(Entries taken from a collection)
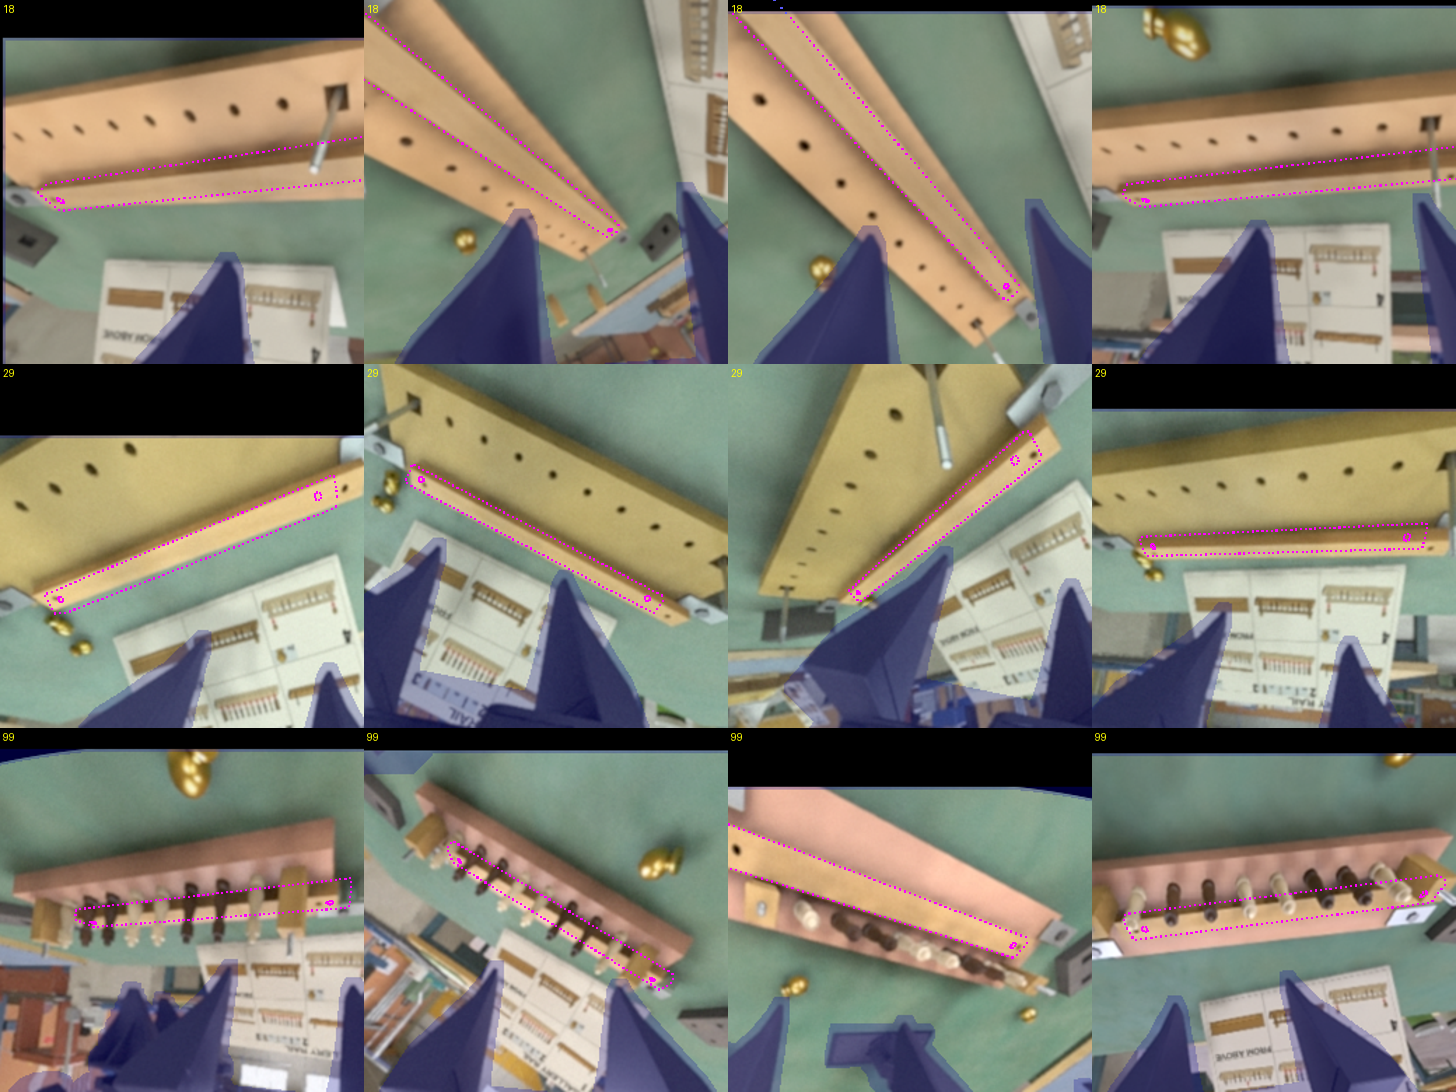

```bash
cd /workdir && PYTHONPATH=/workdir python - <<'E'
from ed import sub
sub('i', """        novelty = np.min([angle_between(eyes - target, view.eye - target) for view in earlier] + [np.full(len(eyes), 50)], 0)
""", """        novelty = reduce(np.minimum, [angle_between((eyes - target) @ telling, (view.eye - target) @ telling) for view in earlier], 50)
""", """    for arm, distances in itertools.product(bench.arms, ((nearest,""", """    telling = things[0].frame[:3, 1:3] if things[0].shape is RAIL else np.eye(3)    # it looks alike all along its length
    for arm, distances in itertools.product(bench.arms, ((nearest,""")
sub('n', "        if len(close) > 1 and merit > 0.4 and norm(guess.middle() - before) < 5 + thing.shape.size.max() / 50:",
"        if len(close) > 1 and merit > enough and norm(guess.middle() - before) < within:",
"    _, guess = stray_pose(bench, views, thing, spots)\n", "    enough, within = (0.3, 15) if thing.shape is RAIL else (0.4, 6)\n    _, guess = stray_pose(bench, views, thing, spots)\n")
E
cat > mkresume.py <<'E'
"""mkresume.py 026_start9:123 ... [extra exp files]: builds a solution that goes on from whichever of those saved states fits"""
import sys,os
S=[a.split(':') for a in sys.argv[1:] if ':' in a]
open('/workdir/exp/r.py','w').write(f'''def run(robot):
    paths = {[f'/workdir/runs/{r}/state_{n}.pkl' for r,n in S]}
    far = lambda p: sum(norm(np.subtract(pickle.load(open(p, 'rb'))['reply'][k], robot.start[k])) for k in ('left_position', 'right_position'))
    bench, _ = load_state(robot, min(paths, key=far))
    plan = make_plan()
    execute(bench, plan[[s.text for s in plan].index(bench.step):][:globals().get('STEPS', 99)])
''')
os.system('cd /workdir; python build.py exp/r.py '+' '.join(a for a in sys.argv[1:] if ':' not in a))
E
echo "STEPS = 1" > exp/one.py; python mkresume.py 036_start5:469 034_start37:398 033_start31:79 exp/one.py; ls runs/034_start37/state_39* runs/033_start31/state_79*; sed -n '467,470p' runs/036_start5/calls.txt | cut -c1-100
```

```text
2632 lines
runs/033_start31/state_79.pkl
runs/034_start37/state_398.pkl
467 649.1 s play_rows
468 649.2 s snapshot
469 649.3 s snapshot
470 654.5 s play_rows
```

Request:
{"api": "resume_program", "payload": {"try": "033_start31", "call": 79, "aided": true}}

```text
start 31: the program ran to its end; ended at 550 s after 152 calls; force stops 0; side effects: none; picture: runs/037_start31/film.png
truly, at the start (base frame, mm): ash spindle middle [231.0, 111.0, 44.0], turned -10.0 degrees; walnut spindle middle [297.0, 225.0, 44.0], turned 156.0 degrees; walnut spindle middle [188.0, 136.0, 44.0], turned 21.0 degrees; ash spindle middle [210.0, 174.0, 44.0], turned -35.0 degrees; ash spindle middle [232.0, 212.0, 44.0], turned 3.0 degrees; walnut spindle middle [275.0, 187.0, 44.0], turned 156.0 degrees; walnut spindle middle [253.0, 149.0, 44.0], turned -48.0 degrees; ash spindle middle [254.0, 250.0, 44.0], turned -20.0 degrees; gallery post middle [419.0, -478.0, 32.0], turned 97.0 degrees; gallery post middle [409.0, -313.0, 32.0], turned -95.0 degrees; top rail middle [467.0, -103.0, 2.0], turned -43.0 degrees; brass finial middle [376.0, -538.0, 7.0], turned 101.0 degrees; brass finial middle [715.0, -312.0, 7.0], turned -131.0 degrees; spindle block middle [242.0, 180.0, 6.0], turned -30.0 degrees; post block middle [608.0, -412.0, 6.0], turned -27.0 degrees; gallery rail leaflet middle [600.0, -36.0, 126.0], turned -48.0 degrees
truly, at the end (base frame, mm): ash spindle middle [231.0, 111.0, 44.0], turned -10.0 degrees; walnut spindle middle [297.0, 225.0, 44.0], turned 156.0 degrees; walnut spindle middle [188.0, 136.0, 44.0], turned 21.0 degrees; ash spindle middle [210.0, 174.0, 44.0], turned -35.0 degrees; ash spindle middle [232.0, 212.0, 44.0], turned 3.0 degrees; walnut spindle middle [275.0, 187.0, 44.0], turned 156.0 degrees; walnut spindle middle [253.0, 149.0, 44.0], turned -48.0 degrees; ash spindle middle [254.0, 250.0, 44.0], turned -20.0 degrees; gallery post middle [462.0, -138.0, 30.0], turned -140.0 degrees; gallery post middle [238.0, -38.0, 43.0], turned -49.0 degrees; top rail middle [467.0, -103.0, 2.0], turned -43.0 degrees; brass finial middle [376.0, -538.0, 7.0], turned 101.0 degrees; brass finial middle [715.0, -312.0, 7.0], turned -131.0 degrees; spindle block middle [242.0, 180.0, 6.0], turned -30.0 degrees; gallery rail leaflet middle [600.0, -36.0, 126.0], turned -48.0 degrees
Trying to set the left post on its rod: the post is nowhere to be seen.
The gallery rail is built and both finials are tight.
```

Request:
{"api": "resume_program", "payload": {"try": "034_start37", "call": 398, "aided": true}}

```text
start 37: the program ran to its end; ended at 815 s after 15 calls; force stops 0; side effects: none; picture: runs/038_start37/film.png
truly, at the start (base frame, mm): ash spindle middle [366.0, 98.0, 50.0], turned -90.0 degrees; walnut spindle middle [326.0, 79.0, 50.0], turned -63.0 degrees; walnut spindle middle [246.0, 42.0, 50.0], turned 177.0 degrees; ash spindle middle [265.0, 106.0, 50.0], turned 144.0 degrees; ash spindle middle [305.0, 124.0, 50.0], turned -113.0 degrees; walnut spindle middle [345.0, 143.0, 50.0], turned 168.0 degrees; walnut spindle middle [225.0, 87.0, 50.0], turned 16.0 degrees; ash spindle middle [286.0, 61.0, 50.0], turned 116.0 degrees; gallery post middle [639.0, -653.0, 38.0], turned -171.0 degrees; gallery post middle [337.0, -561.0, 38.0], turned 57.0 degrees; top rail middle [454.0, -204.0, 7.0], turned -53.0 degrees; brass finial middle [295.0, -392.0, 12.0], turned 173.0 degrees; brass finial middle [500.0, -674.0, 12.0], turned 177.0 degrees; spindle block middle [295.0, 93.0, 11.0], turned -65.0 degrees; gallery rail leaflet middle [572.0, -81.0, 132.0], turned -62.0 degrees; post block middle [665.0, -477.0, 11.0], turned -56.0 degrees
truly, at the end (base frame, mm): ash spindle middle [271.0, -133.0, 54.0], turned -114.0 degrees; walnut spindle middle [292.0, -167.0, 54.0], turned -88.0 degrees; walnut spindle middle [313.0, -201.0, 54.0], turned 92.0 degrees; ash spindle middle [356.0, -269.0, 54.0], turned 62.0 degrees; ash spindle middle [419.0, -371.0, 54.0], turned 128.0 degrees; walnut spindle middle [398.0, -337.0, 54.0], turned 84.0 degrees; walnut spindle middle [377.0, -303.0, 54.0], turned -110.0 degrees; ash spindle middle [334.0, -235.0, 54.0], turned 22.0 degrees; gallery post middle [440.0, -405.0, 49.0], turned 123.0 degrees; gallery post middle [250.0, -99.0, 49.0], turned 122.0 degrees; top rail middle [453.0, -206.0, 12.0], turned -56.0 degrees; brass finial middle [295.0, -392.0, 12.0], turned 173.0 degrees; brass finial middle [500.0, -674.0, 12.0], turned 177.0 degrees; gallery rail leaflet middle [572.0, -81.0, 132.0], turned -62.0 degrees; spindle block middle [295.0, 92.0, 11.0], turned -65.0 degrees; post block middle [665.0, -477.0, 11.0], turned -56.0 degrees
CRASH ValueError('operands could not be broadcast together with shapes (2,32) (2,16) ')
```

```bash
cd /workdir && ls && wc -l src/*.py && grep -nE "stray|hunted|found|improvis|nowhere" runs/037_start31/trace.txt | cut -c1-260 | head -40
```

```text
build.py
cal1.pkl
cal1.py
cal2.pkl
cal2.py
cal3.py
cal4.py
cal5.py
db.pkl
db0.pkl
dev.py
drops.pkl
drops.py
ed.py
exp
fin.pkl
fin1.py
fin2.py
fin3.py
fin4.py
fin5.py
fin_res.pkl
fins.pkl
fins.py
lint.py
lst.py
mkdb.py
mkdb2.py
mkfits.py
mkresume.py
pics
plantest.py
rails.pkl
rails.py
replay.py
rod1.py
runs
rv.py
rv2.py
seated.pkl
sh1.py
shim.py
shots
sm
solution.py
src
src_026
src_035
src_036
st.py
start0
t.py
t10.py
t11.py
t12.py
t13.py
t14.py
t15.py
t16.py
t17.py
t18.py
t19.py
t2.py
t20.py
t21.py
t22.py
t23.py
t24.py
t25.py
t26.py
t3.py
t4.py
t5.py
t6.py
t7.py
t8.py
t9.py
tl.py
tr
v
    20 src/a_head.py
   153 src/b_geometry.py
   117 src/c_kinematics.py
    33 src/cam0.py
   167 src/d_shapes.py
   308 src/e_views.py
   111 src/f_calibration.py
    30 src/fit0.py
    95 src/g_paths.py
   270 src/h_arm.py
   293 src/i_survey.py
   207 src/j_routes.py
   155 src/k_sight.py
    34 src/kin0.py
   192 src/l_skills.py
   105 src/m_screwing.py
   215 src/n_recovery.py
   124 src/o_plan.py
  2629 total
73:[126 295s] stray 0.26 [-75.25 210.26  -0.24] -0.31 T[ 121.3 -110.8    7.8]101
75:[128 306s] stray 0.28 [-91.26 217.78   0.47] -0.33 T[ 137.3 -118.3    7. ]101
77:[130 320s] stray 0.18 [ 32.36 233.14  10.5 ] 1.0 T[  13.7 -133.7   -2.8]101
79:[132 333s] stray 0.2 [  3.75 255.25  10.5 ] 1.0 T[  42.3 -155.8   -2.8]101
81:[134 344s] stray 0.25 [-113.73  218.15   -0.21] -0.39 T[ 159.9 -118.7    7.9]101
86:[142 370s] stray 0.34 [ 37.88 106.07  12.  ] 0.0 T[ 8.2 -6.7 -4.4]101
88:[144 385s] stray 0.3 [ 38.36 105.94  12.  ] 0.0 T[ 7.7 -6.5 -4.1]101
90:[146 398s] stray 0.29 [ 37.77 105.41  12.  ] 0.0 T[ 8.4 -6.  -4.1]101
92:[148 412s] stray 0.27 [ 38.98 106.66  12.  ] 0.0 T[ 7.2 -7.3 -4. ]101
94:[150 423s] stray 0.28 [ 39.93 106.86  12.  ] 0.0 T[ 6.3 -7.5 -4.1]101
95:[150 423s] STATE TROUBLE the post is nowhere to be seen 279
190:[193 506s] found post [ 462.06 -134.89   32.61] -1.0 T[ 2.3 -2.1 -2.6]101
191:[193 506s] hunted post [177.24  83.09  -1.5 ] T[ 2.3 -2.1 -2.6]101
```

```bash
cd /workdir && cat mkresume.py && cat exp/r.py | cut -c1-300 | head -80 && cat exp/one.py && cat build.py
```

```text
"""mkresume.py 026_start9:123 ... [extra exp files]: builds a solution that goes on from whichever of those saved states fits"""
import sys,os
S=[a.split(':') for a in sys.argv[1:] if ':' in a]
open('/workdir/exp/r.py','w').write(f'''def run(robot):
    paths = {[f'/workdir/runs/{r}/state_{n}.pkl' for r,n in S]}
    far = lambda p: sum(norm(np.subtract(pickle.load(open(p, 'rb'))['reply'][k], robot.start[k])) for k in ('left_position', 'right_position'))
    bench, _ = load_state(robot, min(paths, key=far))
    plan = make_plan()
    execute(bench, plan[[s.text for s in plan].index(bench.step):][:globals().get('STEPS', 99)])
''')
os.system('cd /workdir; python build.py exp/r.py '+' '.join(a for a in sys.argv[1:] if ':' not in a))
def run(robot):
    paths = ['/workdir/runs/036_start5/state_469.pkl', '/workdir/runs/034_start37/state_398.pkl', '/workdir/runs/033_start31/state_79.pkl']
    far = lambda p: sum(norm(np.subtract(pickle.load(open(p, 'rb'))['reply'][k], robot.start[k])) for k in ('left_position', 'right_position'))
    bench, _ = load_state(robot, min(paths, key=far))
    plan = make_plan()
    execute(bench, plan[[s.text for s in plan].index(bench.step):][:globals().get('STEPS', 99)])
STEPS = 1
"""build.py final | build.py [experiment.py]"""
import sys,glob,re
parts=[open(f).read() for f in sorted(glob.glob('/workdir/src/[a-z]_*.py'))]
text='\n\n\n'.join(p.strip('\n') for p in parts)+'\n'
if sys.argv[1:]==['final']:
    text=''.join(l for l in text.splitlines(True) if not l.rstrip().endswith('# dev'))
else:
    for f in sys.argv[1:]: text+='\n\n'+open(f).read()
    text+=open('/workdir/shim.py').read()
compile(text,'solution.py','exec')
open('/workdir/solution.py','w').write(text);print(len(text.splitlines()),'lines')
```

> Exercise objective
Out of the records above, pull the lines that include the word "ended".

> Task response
start 31: the program ran to its end; ended at 550 s after 152 calls; force stops 0; side effects: none; picture: runs/037_start31/film.png
start 37: the program ran to its end; ended at 815 s after 15 calls; force stops 0; side effects: none; picture: runs/038_start37/film.png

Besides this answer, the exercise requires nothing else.